Белая роза
— Хороши честные люди, заставляющие кричать невинное создание. Объясните все четко, ясно и быстро, — перебил его всадник, заметивший нетерпеливый жест у себя за спиной. Белая кобыла вздрогнула.
— Мой господин, — произнес в этот момент Зэбе, который вместе с остальными участниками каравана подошел к группе вооруженных людей, привлеченный звоном доспехов и громким разговором, напоминающим допрос. — Господин кавалер, — смиренно повторил он, — говорю вам, как перед Господом Богом: все, что говорит господин торговец, это чистая правда. Наш молодой господин впал в беспокойство и зашелся криком по причине, которую нельзя назвать серьезной. Он испугался, услышав страшную сказку, вот и все.
— Какую еще сказку?! Клянусь Святым Георгием, это самая, что ни на есть правдивая история! — воскликнул возмущенный торговец. — Да к тому же история о событиях в королевской семье… Тоже скажете, сказка! Это история убийства сына всемилостивейшего короля Эдуарда IV… история предательства кровожадного Йорка, их дяди! Сказка говорите… Да вы с ума сошли, друг мой! Я вполне могу понять, почему юноша упал в обморок, услышав рассказ о подобных зверствах!
И наш почтенный торговец громко расхохотался, полагая, что он произвел большое впечатление на своих слушателей. Но он, несчастный, даже не подозревал, до какой степени он впечатлил не того, кого следовало!
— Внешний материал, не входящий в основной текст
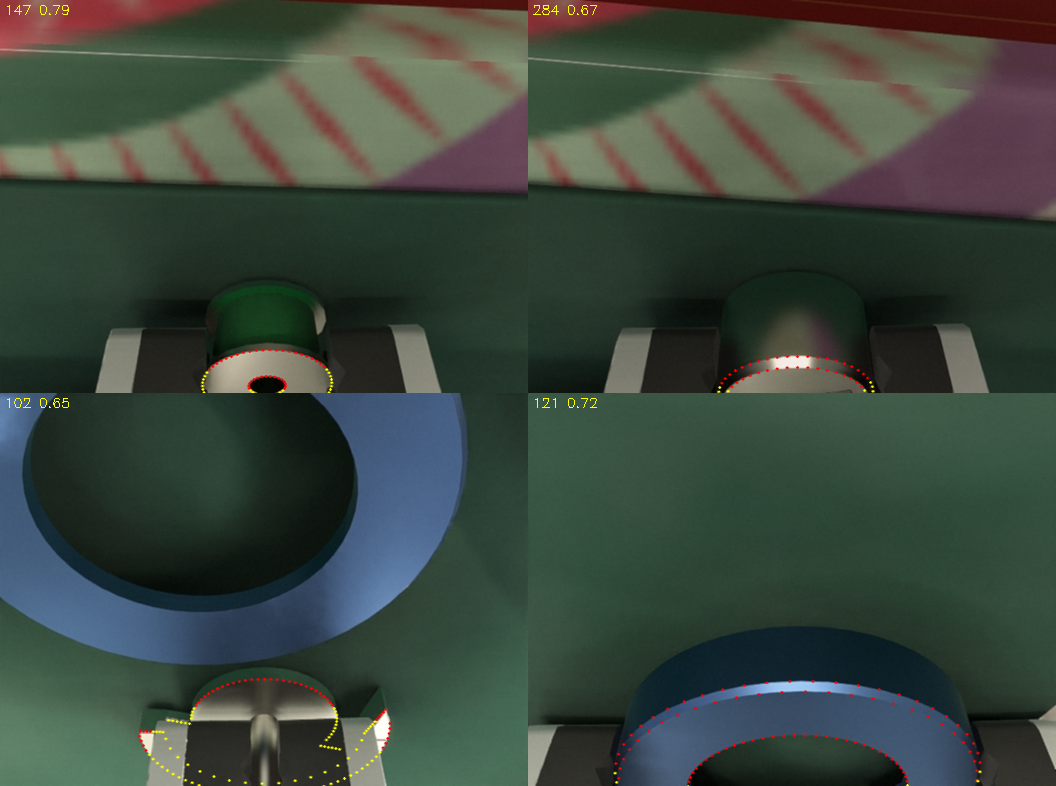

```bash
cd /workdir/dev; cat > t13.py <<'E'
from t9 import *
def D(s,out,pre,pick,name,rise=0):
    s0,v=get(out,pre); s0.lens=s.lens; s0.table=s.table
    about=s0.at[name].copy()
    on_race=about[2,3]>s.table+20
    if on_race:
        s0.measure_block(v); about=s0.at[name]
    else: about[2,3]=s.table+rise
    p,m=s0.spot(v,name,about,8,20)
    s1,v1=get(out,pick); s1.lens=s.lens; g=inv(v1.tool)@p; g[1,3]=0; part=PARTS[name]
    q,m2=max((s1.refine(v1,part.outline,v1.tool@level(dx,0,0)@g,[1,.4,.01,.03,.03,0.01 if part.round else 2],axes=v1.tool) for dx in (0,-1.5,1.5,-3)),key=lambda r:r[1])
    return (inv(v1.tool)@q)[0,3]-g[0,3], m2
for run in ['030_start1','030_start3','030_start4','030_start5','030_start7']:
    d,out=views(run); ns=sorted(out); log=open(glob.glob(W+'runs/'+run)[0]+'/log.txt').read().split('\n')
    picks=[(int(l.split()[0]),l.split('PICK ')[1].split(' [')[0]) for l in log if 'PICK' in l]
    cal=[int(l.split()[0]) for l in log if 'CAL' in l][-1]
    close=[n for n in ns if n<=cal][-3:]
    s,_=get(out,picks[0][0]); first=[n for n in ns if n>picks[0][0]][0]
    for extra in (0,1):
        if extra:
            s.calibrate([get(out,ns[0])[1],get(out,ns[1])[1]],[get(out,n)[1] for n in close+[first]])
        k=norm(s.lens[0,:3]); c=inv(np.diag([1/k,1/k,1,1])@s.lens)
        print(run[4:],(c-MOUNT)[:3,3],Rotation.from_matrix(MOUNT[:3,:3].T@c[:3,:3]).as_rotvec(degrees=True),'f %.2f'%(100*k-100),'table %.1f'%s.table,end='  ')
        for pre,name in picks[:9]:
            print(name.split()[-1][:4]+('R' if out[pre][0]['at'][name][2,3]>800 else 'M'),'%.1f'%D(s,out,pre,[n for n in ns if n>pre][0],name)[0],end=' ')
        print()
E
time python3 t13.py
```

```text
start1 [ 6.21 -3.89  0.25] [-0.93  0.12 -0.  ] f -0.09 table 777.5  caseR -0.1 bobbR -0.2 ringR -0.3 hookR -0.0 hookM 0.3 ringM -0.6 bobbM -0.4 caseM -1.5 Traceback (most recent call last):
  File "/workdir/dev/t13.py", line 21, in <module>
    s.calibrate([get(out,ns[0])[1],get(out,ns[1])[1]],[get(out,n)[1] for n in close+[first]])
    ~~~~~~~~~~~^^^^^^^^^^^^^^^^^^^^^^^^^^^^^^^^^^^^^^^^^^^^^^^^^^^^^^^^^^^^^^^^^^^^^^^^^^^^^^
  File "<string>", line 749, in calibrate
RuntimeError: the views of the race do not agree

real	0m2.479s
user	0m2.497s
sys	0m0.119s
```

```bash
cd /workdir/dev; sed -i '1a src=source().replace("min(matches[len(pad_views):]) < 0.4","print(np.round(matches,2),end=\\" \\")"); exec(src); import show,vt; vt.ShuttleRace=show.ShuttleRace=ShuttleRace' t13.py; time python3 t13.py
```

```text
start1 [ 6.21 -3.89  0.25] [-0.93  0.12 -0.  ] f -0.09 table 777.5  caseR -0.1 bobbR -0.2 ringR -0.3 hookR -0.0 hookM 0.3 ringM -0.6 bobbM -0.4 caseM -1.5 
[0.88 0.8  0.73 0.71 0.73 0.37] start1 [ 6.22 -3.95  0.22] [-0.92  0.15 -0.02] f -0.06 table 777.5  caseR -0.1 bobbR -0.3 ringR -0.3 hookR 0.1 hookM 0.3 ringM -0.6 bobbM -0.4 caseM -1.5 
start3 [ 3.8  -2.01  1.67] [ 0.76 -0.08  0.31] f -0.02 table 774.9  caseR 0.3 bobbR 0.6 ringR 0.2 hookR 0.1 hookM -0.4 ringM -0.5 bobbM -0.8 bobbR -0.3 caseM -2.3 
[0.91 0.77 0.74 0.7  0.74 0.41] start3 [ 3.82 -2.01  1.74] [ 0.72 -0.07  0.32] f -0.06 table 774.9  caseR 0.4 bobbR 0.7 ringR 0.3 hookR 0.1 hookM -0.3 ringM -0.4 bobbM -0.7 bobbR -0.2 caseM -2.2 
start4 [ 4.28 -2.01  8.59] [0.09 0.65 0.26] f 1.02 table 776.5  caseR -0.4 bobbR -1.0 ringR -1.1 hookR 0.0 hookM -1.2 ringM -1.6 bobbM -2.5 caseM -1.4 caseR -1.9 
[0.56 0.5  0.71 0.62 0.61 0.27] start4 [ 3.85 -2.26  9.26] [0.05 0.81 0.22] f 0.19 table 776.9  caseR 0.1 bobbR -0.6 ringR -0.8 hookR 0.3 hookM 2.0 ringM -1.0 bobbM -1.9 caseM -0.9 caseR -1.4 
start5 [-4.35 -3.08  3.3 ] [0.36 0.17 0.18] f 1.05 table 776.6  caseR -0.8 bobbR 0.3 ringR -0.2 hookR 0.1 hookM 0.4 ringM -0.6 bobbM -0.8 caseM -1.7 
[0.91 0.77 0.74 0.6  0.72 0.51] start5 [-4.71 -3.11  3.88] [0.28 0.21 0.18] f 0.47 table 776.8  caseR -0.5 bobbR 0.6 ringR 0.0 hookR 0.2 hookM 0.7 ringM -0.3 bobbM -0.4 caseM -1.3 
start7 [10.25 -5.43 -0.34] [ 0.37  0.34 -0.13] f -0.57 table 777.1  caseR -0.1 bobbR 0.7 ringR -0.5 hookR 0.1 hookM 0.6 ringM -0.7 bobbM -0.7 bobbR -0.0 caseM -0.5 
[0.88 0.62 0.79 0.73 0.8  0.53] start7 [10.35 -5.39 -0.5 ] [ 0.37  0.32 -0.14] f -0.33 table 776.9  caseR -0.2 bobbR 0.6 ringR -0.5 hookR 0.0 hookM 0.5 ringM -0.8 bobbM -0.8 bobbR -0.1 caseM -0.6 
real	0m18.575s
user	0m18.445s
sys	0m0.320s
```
Как раз в это время белая кобыла взвилась на дыбы, а лицо благородной дамы, освещенное коптящими факелами, страшно побледнело. У всадника глаза вспыхнули, словно два выстрела. Он живо обернулся к даме и со всем возможным почтением произнес:
— Простите его, мадам, он не ведает, к кому обратился со столь дерзкими речами.
При этом голос его дрожал из-за сильных чувств, которые вызвали у него слова торговца.
Дама бросила на торговца пронизывающий взгляд и спросила:
— Так это вы были рассказчиком этой истории?
— Ну да, госпожа, — неуверенно ответил торговец.
— А кто вы такой? — поинтересовалась дама холодным и властным тоном.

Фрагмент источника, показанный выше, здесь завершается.